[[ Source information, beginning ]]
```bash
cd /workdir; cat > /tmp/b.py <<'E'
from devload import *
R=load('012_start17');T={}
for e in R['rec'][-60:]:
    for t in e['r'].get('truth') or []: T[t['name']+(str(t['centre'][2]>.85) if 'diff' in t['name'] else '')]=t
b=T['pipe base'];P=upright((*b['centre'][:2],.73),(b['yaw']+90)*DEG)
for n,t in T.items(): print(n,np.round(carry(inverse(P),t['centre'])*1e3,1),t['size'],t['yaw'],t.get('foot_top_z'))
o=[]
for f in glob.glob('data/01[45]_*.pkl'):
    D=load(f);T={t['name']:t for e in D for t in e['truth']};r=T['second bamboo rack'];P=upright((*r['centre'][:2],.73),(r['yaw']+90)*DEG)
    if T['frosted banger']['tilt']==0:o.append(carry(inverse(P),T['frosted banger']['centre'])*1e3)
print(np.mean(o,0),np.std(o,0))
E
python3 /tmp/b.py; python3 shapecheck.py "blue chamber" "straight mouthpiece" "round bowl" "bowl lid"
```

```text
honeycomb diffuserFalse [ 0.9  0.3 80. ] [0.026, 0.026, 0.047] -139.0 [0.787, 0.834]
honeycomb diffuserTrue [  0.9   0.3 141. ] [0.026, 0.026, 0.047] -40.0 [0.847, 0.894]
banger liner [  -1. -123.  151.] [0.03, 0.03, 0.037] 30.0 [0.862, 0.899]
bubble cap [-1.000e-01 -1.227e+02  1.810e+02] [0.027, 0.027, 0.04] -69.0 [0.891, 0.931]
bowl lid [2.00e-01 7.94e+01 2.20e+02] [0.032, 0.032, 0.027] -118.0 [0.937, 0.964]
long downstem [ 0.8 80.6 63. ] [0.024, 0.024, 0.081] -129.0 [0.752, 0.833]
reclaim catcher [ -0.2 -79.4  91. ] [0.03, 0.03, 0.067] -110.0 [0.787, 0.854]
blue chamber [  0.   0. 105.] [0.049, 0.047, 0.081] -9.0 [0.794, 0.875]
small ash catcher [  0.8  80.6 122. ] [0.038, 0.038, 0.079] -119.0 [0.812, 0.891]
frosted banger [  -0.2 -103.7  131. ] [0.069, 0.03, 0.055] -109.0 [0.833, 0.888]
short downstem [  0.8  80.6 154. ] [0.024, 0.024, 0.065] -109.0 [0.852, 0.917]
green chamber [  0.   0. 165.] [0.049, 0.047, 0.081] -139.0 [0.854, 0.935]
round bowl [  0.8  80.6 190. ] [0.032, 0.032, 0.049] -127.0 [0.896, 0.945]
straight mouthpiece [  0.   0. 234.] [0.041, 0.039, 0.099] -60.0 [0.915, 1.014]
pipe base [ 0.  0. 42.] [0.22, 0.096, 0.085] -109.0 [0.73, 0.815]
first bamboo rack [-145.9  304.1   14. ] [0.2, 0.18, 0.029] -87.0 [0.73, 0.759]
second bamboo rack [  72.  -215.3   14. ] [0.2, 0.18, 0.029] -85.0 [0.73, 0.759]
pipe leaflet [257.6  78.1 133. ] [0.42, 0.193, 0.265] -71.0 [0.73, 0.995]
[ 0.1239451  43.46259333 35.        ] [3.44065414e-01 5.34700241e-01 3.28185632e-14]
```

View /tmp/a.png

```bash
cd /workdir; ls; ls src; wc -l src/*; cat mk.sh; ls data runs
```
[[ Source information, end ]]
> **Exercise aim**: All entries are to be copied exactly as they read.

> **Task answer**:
```bash
cd /workdir; cat > /tmp/b.py <<'E'
from devload import *
R=load('012_start17');T={}
for e in R['rec'][-60:]:
    for t in e['r'].get('truth') or []: T[t['name']+(str(t['centre'][2]>.85) if 'diff' in t['name'] else '')]=t
b=T['pipe base'];P=upright((*b['centre'][:2],.73),(b['yaw']+90)*DEG)
for n,t in T.items(): print(n,np.round(carry(inverse(P),t['centre'])*1e3,1),t['size'],t['yaw'],t.get('foot_top_z'))
o=[]
for f in glob.glob('data/01[45]_*.pkl'):
    D=load(f);T={t['name']:t for e in D for t in e['truth']};r=T['second bamboo rack'];P=upright((*r['centre'][:2],.73),(r['yaw']+90)*DEG)
    if T['frosted banger']['tilt']==0:o.append(carry(inverse(P),T['frosted banger']['centre'])*1e3)
print(np.mean(o,0),np.std(o,0))
E
python3 /tmp/b.py; python3 shapecheck.py "blue chamber" "straight mouthpiece" "round bowl" "bowl lid"
```

```text
honeycomb diffuserFalse [ 0.9  0.3 80. ] [0.026, 0.026, 0.047] -139.0 [0.787, 0.834]
honeycomb diffuserTrue [  0.9   0.3 141. ] [0.026, 0.026, 0.047] -40.0 [0.847, 0.894]
banger liner [  -1. -123.  151.] [0.03, 0.03, 0.037] 30.0 [0.862, 0.899]
bubble cap [-1.000e-01 -1.227e+02  1.810e+02] [0.027, 0.027, 0.04] -69.0 [0.891, 0.931]
bowl lid [2.00e-01 7.94e+01 2.20e+02] [0.032, 0.032, 0.027] -118.0 [0.937, 0.964]
long downstem [ 0.8 80.6 63. ] [0.024, 0.024, 0.081] -129.0 [0.752, 0.833]
reclaim catcher [ -0.2 -79.4  91. ] [0.03, 0.03, 0.067] -110.0 [0.787, 0.854]
blue chamber [  0.   0. 105.] [0.049, 0.047, 0.081] -9.0 [0.794, 0.875]
small ash catcher [  0.8  80.6 122. ] [0.038, 0.038, 0.079] -119.0 [0.812, 0.891]
frosted banger [  -0.2 -103.7  131. ] [0.069, 0.03, 0.055] -109.0 [0.833, 0.888]
short downstem [  0.8  80.6 154. ] [0.024, 0.024, 0.065] -109.0 [0.852, 0.917]
green chamber [  0.   0. 165.] [0.049, 0.047, 0.081] -139.0 [0.854, 0.935]
round bowl [  0.8  80.6 190. ] [0.032, 0.032, 0.049] -127.0 [0.896, 0.945]
straight mouthpiece [  0.   0. 234.] [0.041, 0.039, 0.099] -60.0 [0.915, 1.014]
pipe base [ 0.  0. 42.] [0.22, 0.096, 0.085] -109.0 [0.73, 0.815]
first bamboo rack [-145.9  304.1   14. ] [0.2, 0.18, 0.029] -87.0 [0.73, 0.759]
second bamboo rack [  72.  -215.3   14. ] [0.2, 0.18, 0.029] -85.0 [0.73, 0.759]
pipe leaflet [257.6  78.1 133. ] [0.42, 0.193, 0.265] -71.0 [0.73, 0.995]
[ 0.1239451  43.46259333 35.        ] [3.44065414e-01 5.34700241e-01 3.28185632e-14]
```

View /tmp/a.png

```bash
cd /workdir; ls; ls src; wc -l src/*; cat mk.sh; ls data runs
```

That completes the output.